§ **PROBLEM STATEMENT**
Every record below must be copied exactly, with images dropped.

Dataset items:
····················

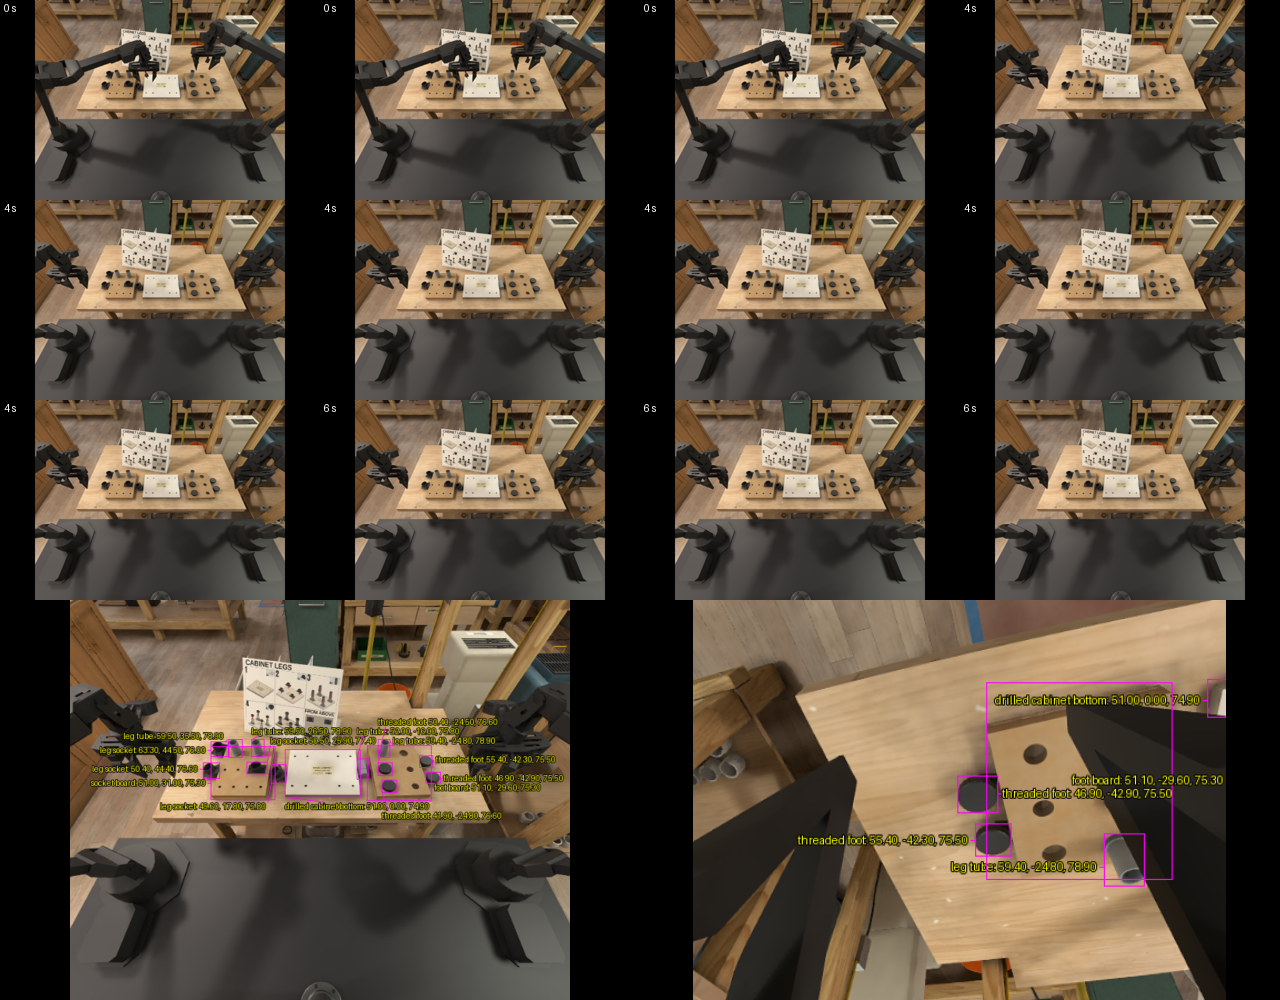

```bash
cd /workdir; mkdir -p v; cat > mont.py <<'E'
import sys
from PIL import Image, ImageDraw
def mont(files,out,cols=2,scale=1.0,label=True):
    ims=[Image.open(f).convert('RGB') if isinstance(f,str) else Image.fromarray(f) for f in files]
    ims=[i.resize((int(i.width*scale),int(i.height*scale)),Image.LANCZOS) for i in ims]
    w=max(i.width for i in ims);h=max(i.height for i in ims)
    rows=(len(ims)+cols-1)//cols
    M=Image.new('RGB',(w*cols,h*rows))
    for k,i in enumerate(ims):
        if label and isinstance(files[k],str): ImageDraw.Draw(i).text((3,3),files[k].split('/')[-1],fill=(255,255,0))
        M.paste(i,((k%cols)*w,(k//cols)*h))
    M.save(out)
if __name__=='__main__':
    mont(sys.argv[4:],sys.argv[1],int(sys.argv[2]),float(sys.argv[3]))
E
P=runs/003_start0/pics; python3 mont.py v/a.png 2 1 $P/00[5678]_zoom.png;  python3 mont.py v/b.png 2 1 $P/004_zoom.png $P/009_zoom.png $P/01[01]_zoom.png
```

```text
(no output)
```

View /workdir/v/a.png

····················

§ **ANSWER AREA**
```bash
cd /workdir; mkdir -p v; cat > mont.py <<'E'
import sys
from PIL import Image, ImageDraw
def mont(files,out,cols=2,scale=1.0,label=True):
    ims=[Image.open(f).convert('RGB') if isinstance(f,str) else Image.fromarray(f) for f in files]
    ims=[i.resize((int(i.width*scale),int(i.height*scale)),Image.LANCZOS) for i in ims]
    w=max(i.width for i in ims);h=max(i.height for i in ims)
    rows=(len(ims)+cols-1)//cols
    M=Image.new('RGB',(w*cols,h*rows))
    for k,i in enumerate(ims):
        if label and isinstance(files[k],str): ImageDraw.Draw(i).text((3,3),files[k].split('/')[-1],fill=(255,255,0))
        M.paste(i,((k%cols)*w,(k//cols)*h))
    M.save(out)
if __name__=='__main__':
    mont(sys.argv[4:],sys.argv[1],int(sys.argv[2]),float(sys.argv[3]))
E
P=runs/003_start0/pics; python3 mont.py v/a.png 2 1 $P/00[5678]_zoom.png;  python3 mont.py v/b.png 2 1 $P/004_zoom.png $P/009_zoom.png $P/01[01]_zoom.png
```

```text
(no output)
```

View /workdir/v/a.png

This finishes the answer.